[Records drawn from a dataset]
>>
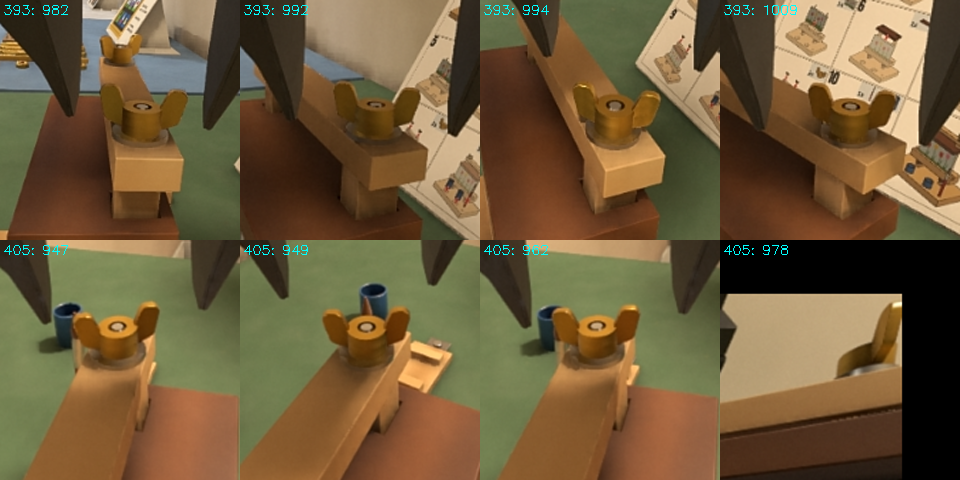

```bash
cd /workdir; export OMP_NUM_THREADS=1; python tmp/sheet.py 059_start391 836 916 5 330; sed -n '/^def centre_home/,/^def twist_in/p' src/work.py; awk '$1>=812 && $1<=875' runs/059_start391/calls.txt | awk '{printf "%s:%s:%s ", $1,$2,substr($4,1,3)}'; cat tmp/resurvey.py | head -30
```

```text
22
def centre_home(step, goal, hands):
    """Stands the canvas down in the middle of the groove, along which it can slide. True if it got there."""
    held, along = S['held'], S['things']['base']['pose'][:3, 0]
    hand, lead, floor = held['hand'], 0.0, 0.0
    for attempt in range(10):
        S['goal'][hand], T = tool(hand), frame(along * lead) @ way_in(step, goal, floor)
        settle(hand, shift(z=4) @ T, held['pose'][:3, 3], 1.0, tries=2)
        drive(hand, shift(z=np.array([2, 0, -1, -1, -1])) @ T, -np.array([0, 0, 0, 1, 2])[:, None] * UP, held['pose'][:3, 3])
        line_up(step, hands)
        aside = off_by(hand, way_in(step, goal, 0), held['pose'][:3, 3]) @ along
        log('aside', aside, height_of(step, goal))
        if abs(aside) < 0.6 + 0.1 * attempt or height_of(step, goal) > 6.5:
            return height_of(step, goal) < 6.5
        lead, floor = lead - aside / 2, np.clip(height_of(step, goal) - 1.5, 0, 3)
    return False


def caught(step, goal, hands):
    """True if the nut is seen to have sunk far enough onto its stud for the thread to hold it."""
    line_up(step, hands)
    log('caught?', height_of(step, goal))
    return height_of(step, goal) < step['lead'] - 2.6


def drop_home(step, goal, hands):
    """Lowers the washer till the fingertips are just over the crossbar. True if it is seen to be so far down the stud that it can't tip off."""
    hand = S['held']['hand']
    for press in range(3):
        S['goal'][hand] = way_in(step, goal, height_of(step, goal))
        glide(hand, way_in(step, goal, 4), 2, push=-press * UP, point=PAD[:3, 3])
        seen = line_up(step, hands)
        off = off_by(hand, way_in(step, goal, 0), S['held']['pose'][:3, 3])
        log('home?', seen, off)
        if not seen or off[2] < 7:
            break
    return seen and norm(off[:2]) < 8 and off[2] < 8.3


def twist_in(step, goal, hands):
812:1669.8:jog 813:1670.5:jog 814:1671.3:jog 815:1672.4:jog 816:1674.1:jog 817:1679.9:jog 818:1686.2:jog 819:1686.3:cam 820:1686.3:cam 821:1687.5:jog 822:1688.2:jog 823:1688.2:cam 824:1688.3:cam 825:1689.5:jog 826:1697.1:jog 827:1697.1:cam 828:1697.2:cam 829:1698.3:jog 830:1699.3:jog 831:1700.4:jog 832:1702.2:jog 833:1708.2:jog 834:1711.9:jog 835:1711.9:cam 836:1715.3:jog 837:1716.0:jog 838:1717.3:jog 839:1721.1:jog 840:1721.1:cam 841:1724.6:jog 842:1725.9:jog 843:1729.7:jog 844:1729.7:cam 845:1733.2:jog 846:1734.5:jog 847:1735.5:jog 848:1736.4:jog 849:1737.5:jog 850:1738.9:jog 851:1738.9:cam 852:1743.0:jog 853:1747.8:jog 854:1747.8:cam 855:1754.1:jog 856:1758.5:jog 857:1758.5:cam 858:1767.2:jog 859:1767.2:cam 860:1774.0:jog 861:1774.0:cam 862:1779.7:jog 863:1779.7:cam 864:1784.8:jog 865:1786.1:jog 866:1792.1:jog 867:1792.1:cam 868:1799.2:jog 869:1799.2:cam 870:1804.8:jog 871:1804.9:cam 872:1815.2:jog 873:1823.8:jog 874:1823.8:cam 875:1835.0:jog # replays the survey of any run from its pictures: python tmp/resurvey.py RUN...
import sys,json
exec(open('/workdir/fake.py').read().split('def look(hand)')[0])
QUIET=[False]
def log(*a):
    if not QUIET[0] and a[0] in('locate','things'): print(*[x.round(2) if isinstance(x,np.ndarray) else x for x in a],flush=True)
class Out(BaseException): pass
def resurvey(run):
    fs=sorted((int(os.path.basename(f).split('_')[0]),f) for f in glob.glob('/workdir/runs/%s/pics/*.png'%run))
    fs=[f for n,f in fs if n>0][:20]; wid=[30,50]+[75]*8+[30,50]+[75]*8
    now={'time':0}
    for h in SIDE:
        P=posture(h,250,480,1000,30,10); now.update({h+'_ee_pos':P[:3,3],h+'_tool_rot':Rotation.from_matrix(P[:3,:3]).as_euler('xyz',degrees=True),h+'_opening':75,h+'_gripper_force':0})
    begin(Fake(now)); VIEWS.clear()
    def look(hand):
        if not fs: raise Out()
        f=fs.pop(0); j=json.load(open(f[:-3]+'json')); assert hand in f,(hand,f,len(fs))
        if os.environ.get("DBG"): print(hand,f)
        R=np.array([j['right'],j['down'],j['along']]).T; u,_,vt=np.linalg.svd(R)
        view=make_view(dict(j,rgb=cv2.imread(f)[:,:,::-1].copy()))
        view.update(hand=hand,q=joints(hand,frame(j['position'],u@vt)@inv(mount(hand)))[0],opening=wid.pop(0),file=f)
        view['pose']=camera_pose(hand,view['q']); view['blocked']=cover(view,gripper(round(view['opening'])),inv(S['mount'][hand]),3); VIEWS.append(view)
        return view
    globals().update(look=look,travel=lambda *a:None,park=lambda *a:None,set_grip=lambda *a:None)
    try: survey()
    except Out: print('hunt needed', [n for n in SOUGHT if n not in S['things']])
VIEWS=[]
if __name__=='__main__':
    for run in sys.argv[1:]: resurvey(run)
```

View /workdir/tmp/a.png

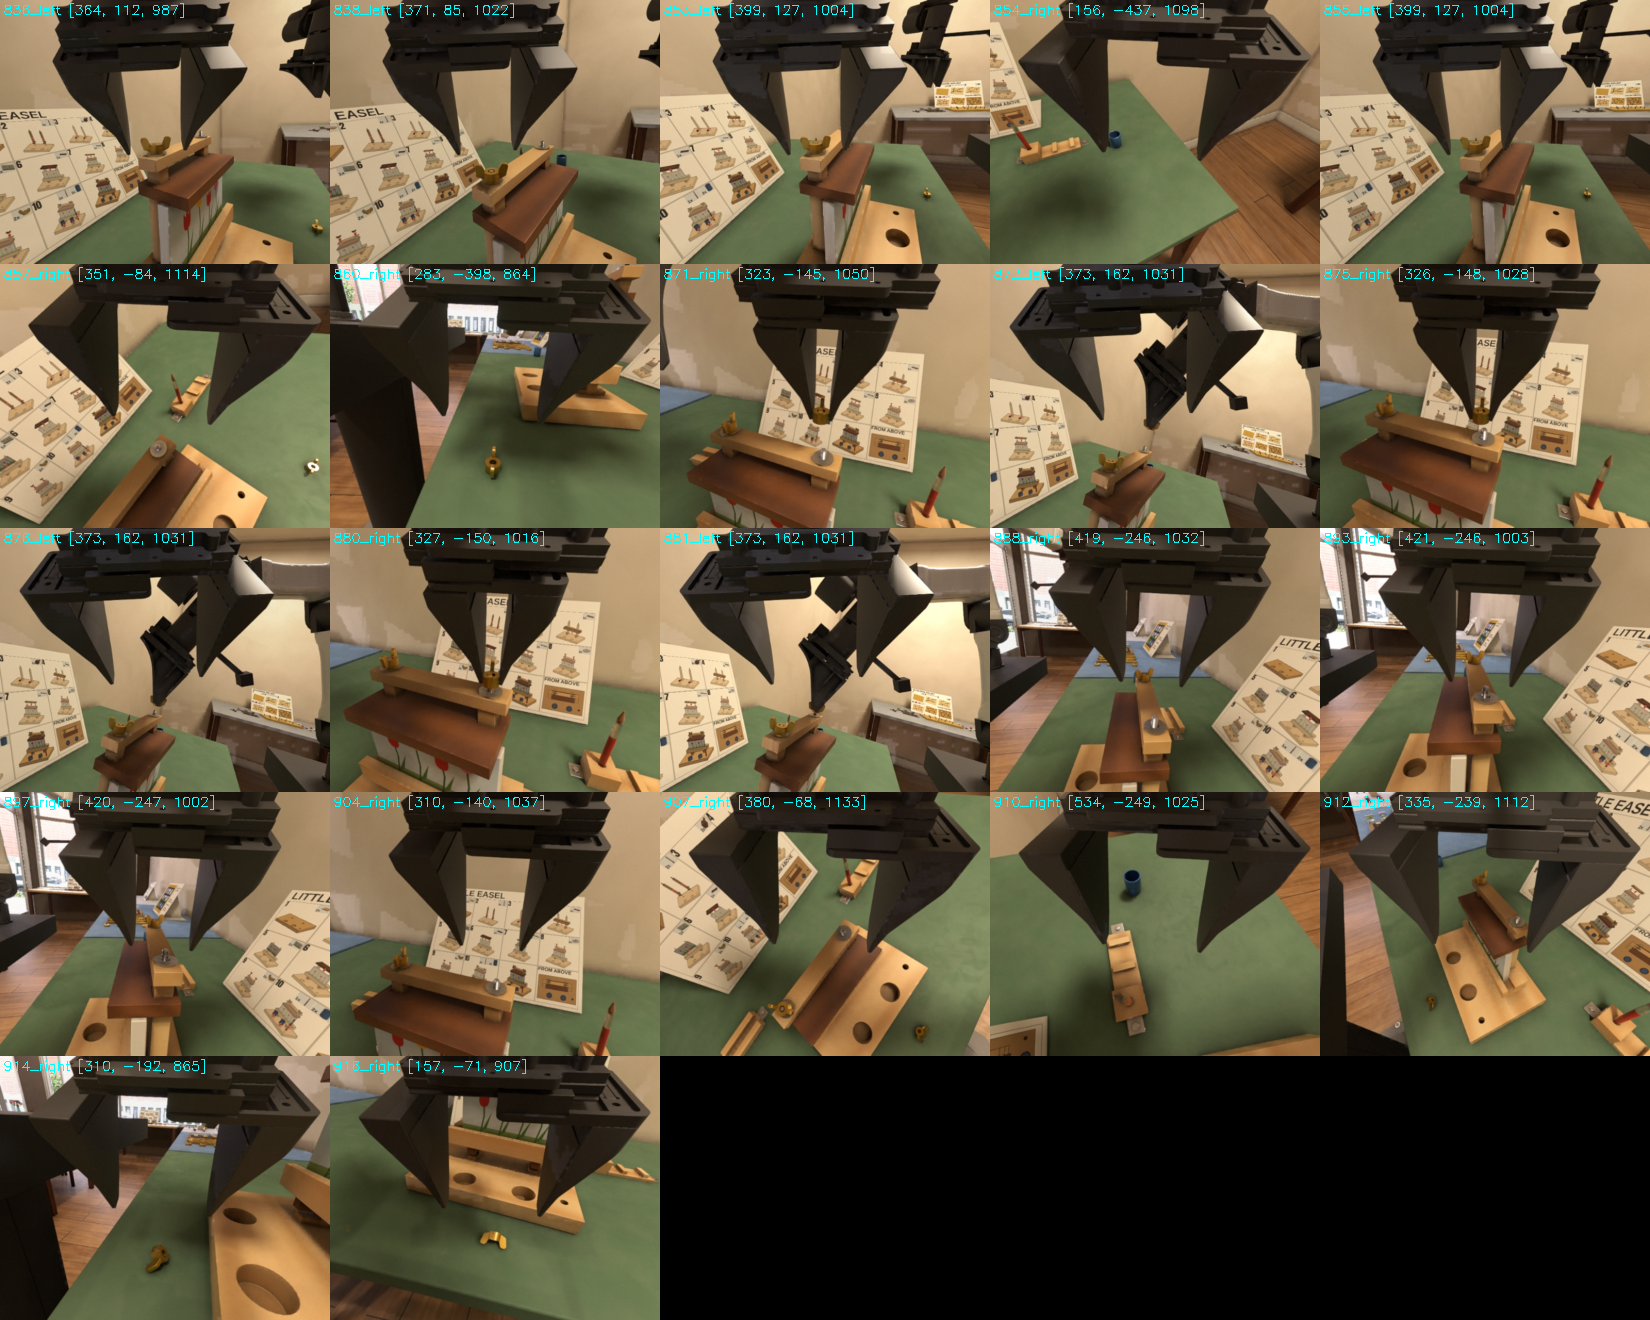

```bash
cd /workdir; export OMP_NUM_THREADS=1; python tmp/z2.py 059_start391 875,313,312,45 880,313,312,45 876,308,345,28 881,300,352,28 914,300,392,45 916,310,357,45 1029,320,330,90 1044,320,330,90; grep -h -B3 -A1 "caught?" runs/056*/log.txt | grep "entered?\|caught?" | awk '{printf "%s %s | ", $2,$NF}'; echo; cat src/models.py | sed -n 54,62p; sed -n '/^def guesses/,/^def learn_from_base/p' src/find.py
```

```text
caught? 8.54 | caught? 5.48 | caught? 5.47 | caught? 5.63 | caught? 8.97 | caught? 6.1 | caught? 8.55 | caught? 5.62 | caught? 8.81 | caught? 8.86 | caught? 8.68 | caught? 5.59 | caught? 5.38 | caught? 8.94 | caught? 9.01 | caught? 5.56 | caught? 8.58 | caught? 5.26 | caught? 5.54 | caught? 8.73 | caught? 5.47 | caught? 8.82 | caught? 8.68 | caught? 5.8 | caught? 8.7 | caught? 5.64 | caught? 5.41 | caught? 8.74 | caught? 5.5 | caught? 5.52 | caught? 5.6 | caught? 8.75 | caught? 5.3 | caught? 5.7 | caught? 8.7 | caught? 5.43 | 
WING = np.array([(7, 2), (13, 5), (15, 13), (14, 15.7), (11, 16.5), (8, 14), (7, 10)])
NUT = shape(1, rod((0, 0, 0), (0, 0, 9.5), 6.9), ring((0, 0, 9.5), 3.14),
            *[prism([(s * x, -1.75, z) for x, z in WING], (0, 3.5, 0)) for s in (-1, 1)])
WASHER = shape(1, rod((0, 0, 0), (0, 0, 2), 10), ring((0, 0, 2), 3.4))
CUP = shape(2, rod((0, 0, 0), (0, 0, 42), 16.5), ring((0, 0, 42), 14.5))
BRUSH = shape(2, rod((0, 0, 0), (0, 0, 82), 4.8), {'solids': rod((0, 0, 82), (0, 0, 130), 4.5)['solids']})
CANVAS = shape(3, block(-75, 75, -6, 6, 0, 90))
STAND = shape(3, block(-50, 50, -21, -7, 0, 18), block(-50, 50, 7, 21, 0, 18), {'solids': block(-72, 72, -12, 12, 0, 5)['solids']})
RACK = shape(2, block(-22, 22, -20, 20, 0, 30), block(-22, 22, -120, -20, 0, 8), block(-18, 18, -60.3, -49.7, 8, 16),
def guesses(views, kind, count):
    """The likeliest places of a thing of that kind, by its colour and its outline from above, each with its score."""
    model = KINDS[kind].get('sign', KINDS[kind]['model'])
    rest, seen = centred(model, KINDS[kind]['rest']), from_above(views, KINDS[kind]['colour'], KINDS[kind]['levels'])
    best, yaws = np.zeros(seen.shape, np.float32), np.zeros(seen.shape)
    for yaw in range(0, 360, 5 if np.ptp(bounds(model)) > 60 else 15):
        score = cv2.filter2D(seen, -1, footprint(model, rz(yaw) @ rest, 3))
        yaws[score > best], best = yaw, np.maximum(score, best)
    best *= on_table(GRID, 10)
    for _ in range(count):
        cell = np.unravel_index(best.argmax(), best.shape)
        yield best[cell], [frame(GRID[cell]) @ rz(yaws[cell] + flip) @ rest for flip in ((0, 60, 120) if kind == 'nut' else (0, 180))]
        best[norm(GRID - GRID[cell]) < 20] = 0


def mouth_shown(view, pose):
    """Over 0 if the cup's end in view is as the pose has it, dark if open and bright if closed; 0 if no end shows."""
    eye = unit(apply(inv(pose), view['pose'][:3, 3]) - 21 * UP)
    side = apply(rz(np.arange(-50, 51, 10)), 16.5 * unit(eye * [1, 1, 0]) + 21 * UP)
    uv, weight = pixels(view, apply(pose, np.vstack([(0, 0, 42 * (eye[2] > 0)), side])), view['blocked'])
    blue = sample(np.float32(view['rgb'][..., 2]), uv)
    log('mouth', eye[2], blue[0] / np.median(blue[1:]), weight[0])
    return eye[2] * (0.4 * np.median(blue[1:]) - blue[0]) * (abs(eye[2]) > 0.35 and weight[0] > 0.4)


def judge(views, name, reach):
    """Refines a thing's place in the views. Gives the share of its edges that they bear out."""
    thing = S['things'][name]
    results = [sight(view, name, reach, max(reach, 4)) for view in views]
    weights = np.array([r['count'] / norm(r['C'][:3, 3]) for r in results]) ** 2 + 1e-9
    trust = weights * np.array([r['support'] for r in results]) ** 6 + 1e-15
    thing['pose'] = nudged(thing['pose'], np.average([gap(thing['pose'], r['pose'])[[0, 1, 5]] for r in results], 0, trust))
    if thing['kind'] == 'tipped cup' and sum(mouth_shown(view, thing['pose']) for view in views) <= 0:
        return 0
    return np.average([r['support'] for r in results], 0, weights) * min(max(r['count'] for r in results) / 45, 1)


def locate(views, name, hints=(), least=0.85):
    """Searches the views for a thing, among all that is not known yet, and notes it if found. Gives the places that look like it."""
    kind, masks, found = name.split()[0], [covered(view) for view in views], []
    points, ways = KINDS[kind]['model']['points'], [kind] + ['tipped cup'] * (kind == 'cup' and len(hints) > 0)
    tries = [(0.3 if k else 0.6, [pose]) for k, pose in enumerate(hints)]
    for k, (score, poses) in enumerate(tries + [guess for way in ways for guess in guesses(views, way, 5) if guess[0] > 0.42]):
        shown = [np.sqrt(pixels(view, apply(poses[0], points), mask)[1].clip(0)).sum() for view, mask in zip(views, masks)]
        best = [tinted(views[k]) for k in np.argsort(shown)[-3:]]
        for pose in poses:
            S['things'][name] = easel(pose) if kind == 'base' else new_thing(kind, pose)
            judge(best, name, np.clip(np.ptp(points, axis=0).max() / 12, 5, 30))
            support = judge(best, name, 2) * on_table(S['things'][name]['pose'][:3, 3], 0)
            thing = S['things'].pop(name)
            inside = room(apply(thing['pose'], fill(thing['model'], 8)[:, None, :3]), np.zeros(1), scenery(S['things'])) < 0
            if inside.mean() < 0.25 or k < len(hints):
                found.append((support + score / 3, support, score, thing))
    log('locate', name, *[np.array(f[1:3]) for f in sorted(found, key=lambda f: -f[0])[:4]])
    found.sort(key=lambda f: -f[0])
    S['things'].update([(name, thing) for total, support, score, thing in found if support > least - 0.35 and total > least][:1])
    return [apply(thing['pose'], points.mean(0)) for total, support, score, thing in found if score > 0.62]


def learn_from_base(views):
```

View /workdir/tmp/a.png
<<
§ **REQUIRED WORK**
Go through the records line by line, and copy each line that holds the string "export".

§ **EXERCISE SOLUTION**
cd /workdir; export OMP_NUM_THREADS=1; python tmp/sheet.py 059_start391 836 916 5 330; sed -n '/^def centre_home/,/^def twist_in/p' src/work.py; awk '$1>=812 && $1<=875' runs/059_start391/calls.txt | awk '{printf "%s:%s:%s ", $1,$2,substr($4,1,3)}'; cat tmp/resurvey.py | head -30
cd /workdir; export OMP_NUM_THREADS=1; python tmp/z2.py 059_start391 875,313,312,45 880,313,312,45 876,308,345,28 881,300,352,28 914,300,392,45 916,310,357,45 1029,320,330,90 1044,320,330,90; grep -h -B3 -A1 "caught?" runs/056*/log.txt | grep "entered?\|caught?" | awk '{printf "%s %s | ", $2,$NF}'; echo; cat src/models.py | sed -n 54,62p; sed -n '/^def guesses/,/^def learn_from_base/p' src/find.py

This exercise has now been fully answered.